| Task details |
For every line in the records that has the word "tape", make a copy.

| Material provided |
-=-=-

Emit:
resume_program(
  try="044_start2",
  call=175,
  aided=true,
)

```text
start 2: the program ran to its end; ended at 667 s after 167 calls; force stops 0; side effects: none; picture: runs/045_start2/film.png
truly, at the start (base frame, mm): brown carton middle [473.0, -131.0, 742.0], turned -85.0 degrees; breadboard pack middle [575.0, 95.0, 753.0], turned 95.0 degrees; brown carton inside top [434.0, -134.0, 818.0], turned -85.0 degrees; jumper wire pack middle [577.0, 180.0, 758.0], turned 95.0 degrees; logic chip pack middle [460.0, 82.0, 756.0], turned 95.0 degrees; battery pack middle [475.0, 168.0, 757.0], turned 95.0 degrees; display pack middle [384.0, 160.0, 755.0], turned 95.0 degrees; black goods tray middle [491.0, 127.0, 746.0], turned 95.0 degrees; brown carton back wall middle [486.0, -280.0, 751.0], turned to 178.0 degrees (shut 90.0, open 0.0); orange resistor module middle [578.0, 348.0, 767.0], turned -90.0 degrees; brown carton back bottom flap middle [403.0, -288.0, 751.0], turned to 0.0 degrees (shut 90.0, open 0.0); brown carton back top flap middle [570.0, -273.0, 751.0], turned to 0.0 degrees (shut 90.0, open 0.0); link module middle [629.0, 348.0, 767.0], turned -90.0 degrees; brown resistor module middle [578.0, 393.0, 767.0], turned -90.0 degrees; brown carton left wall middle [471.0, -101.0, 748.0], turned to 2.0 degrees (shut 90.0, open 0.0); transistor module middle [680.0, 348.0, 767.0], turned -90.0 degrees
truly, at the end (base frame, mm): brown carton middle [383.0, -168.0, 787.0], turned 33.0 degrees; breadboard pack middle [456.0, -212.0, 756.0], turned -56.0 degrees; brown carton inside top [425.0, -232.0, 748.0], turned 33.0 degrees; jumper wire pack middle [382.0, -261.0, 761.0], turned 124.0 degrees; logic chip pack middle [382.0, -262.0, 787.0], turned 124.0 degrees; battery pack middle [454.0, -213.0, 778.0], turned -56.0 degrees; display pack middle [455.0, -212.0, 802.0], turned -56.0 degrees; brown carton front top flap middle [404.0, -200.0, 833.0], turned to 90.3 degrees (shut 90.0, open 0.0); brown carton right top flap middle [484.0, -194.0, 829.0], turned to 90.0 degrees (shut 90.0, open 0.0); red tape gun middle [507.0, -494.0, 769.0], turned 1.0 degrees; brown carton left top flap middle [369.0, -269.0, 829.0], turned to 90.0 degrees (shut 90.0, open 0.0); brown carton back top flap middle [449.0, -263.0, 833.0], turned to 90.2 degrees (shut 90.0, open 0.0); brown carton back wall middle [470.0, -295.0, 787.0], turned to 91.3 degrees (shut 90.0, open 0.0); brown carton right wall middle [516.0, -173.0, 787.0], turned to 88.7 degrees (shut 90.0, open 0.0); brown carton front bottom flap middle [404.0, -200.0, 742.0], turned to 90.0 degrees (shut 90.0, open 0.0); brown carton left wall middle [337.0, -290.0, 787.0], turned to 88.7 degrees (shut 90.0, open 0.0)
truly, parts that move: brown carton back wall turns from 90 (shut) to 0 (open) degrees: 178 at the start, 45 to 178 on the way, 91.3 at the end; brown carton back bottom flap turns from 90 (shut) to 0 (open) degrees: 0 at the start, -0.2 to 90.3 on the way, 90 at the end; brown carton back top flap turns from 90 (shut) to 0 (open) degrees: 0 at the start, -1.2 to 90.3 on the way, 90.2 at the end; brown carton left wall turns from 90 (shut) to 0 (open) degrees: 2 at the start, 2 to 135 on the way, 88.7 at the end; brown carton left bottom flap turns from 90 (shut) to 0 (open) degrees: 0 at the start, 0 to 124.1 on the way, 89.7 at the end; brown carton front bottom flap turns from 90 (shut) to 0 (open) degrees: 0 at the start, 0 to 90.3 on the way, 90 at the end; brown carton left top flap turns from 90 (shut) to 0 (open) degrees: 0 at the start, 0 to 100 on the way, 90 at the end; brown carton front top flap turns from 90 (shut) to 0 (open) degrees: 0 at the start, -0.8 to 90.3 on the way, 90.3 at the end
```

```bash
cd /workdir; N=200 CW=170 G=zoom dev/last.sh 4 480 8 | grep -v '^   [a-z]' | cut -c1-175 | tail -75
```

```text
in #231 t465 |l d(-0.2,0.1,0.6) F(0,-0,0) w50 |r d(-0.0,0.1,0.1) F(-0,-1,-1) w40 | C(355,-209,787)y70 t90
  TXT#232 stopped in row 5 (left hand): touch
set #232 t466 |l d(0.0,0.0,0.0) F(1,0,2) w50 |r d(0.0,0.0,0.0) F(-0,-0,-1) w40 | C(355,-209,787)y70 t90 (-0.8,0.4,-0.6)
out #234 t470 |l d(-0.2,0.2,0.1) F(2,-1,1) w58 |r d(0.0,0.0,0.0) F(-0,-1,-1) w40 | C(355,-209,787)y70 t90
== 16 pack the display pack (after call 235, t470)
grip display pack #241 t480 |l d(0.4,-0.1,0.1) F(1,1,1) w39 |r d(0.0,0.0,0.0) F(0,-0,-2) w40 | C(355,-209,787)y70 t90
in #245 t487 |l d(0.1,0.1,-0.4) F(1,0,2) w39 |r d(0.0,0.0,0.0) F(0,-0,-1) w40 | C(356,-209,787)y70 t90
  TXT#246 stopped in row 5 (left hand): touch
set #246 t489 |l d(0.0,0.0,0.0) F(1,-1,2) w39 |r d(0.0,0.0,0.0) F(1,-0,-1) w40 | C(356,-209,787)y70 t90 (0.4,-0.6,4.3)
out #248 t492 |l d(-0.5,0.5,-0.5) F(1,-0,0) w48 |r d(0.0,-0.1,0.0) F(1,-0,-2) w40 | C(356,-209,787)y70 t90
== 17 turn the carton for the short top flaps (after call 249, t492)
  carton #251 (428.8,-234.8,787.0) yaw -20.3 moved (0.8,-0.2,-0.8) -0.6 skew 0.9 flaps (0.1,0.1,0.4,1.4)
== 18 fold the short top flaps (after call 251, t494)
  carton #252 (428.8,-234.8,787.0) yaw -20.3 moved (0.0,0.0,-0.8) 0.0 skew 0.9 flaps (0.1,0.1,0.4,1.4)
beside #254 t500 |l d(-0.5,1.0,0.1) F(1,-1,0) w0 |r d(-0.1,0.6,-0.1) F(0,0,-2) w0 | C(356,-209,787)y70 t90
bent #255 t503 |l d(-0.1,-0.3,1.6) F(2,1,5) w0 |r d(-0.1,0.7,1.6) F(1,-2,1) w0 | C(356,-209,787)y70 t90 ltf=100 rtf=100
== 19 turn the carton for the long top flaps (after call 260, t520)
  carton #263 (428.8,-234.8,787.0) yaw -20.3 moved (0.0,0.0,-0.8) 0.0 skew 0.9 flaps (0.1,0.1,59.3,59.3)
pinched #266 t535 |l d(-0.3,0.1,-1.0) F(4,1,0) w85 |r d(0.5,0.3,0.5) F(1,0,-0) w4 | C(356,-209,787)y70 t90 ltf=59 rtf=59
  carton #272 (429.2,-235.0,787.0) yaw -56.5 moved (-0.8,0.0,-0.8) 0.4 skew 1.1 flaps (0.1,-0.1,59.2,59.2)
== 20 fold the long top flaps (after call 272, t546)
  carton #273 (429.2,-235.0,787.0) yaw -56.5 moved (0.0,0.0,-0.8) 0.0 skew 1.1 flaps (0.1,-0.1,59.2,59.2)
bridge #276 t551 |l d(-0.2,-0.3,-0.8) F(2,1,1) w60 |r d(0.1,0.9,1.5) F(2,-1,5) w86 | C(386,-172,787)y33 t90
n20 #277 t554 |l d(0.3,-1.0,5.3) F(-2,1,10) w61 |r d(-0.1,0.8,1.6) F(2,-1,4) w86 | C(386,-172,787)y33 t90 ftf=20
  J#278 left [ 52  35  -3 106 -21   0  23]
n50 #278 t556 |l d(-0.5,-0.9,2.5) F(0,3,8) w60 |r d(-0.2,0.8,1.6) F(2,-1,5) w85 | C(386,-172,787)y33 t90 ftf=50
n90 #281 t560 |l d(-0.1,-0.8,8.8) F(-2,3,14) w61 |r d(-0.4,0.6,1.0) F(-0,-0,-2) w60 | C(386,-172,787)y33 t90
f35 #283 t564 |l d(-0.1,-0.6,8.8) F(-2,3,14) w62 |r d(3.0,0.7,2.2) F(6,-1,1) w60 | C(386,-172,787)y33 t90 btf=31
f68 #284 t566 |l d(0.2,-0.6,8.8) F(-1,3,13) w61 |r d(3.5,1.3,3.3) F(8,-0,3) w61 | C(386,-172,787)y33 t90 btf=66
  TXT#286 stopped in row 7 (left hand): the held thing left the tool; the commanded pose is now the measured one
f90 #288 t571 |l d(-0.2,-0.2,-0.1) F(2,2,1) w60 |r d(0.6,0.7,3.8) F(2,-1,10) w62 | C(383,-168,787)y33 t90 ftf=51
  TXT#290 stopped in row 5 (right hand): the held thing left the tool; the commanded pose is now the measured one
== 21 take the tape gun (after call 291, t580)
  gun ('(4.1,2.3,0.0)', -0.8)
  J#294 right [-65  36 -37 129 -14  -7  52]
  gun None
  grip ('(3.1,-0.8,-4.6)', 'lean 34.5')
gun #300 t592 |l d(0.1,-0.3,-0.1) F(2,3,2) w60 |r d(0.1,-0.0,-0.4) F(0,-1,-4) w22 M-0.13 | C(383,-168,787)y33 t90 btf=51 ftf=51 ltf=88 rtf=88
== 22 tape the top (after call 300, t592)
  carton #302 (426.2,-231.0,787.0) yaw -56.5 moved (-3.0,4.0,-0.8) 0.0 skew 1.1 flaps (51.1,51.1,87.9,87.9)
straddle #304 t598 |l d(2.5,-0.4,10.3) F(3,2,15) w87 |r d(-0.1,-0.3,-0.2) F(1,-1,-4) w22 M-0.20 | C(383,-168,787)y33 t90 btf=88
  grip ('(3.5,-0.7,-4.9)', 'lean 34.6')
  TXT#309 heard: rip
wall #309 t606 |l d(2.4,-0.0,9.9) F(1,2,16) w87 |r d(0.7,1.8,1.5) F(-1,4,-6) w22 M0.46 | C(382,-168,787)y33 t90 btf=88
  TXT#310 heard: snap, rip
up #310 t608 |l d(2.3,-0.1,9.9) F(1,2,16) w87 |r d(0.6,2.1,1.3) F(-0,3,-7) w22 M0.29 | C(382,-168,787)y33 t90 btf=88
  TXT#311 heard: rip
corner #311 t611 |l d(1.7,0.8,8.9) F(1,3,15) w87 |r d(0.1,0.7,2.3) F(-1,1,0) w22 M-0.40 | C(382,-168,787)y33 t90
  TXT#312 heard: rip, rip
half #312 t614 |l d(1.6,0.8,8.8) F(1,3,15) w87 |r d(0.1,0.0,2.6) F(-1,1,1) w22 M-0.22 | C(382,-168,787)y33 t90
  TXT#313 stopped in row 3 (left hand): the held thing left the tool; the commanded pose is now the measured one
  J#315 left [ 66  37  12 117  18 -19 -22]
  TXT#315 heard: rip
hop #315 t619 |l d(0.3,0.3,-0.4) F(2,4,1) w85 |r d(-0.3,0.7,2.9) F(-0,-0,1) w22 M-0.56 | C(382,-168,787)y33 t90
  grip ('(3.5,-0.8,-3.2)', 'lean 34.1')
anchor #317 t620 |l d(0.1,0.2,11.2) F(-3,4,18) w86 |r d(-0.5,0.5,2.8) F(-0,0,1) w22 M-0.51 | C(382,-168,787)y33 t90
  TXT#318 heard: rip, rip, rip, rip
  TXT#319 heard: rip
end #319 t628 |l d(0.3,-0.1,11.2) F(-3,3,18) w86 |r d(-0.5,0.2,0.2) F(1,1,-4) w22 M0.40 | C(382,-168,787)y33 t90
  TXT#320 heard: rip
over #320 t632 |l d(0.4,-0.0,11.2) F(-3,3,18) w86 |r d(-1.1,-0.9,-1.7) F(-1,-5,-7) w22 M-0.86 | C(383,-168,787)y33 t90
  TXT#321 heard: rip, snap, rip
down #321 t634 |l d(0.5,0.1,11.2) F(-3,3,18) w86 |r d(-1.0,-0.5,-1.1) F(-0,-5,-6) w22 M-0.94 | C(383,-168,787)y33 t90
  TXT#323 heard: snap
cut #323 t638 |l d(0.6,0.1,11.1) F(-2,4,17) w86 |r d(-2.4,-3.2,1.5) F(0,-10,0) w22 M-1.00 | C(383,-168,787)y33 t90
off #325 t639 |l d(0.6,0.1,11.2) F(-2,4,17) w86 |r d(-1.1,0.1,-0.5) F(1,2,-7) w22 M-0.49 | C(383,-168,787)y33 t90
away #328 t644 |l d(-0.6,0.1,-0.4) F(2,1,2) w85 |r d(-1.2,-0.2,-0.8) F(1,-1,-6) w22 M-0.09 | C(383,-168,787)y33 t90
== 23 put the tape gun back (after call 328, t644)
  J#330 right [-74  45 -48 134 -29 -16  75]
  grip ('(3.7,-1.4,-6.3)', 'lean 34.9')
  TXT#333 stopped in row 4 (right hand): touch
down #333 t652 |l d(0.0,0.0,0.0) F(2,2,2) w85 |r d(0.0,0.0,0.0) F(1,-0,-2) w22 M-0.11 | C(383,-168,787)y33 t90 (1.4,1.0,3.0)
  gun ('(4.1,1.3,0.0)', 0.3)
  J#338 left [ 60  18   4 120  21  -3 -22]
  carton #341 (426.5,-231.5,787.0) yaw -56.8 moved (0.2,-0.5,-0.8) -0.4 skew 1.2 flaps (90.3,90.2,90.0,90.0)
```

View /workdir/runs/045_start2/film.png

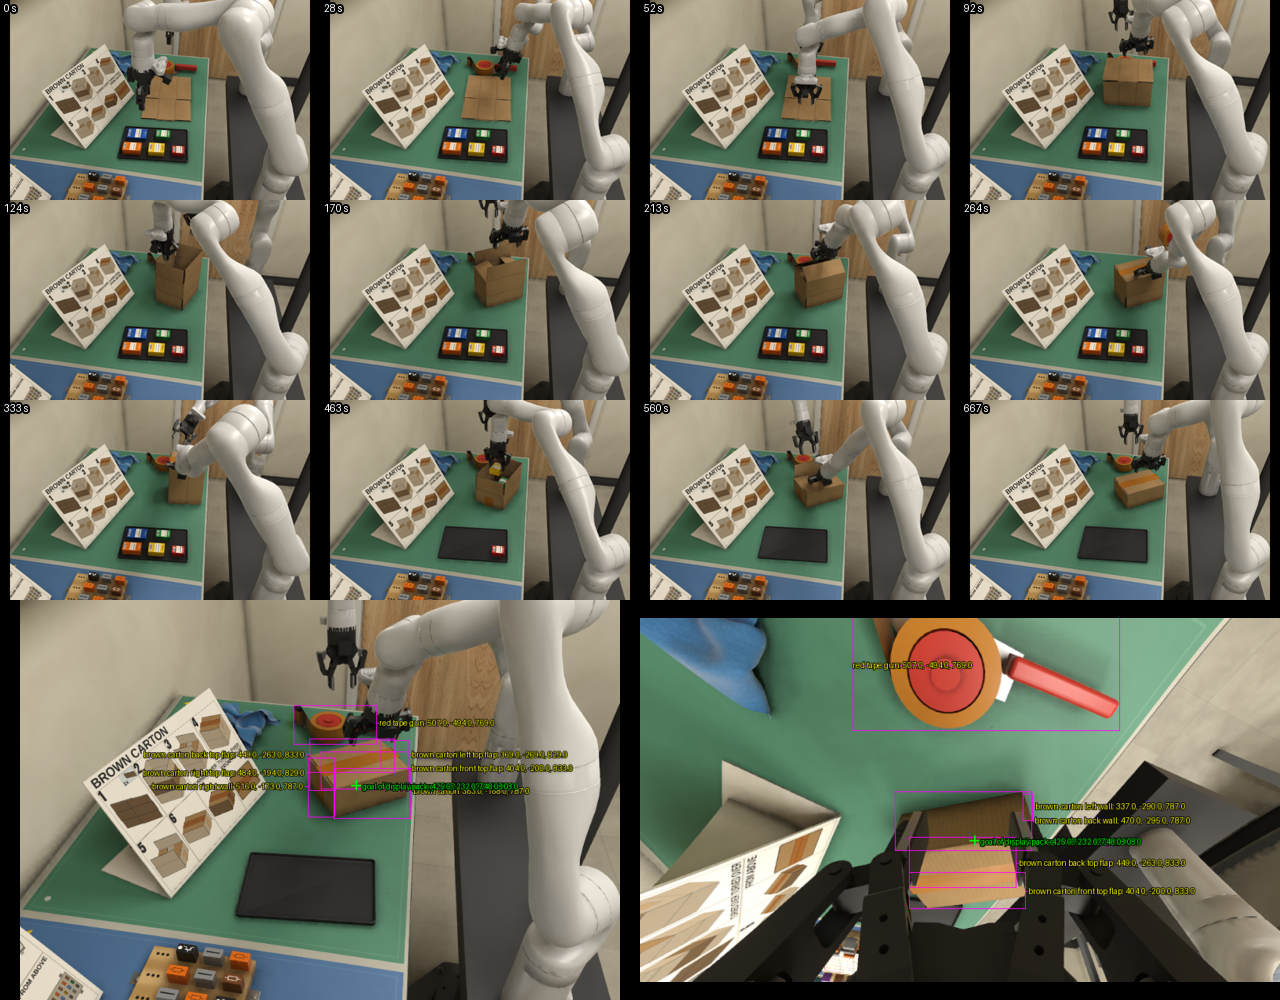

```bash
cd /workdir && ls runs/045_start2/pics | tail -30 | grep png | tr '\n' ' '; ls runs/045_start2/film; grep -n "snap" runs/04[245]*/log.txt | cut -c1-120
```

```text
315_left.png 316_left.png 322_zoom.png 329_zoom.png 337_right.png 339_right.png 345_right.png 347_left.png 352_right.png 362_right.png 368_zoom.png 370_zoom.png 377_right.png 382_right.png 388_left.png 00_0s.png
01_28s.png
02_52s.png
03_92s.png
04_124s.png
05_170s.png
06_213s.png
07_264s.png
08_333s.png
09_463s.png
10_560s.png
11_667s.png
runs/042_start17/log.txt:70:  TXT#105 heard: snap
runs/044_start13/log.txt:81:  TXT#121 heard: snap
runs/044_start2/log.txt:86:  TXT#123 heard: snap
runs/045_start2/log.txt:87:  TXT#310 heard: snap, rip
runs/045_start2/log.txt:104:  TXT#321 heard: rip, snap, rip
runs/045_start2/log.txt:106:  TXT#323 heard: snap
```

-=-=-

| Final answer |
truly, at the end (base frame, mm): brown carton middle [383.0, -168.0, 787.0], turned 33.0 degrees; breadboard pack middle [456.0, -212.0, 756.0], turned -56.0 degrees; brown carton inside top [425.0, -232.0, 748.0], turned 33.0 degrees; jumper wire pack middle [382.0, -261.0, 761.0], turned 124.0 degrees; logic chip pack middle [382.0, -262.0, 787.0], turned 124.0 degrees; battery pack middle [454.0, -213.0, 778.0], turned -56.0 degrees; display pack middle [455.0, -212.0, 802.0], turned -56.0 degrees; brown carton front top flap middle [404.0, -200.0, 833.0], turned to 90.3 degrees (shut 90.0, open 0.0); brown carton right top flap middle [484.0, -194.0, 829.0], turned to 90.0 degrees (shut 90.0, open 0.0); red tape gun middle [507.0, -494.0, 769.0], turned 1.0 degrees; brown carton left top flap middle [369.0, -269.0, 829.0], turned to 90.0 degrees (shut 90.0, open 0.0); brown carton back top flap middle [449.0, -263.0, 833.0], turned to 90.2 degrees (shut 90.0, open 0.0); brown carton back wall middle [470.0, -295.0, 787.0], turned to 91.3 degrees (shut 90.0, open 0.0); brown carton right wall middle [516.0, -173.0, 787.0], turned to 88.7 degrees (shut 90.0, open 0.0); brown carton front bottom flap middle [404.0, -200.0, 742.0], turned to 90.0 degrees (shut 90.0, open 0.0); brown carton left wall middle [337.0, -290.0, 787.0], turned to 88.7 degrees (shut 90.0, open 0.0)
== 21 take the tape gun (after call 291, t580)
== 22 tape the top (after call 300, t592)
== 23 put the tape gun back (after call 328, t644)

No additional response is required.